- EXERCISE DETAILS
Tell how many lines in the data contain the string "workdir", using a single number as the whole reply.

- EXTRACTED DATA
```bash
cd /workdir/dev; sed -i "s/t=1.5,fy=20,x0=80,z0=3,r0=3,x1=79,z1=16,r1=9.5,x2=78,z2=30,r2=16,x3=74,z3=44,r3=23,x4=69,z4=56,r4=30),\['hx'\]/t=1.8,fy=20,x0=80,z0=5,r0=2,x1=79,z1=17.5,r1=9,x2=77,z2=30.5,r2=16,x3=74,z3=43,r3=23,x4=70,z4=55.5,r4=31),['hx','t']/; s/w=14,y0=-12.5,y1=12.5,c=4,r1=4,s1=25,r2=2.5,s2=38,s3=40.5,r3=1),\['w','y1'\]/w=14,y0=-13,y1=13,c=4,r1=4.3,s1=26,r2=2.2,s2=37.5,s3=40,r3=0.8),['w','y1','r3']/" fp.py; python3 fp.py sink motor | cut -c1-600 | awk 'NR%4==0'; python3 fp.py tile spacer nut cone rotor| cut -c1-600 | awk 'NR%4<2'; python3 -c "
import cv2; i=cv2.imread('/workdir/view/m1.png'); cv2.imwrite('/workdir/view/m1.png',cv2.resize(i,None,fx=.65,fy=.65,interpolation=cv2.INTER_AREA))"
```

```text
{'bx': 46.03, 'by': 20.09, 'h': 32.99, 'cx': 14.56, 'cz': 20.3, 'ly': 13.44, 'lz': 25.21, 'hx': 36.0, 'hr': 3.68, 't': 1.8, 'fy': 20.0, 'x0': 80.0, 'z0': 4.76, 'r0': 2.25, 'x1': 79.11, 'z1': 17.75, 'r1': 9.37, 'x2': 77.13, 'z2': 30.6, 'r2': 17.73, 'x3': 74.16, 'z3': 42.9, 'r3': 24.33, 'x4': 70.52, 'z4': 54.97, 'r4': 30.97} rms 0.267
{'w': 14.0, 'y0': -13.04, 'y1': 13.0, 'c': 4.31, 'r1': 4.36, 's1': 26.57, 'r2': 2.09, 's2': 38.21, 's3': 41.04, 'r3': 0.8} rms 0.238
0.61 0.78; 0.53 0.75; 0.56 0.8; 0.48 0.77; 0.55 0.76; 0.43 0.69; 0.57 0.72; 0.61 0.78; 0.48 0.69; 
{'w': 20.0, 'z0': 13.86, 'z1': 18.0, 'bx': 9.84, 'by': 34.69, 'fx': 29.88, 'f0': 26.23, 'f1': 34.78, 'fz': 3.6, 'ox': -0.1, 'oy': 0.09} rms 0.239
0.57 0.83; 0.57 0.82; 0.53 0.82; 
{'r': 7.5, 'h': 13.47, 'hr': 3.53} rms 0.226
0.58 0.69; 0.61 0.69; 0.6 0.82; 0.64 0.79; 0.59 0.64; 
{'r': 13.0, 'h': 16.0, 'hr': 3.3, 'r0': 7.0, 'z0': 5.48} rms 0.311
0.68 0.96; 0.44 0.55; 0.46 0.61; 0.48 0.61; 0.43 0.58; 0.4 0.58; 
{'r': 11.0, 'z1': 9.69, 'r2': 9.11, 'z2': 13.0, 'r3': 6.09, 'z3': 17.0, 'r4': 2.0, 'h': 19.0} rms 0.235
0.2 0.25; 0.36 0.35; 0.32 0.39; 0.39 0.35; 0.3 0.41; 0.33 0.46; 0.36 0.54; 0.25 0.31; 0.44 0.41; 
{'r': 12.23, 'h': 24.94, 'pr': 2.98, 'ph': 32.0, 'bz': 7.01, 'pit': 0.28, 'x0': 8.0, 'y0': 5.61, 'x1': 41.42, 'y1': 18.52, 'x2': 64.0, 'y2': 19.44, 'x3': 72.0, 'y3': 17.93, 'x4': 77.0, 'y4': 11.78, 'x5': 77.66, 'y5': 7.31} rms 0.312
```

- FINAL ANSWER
2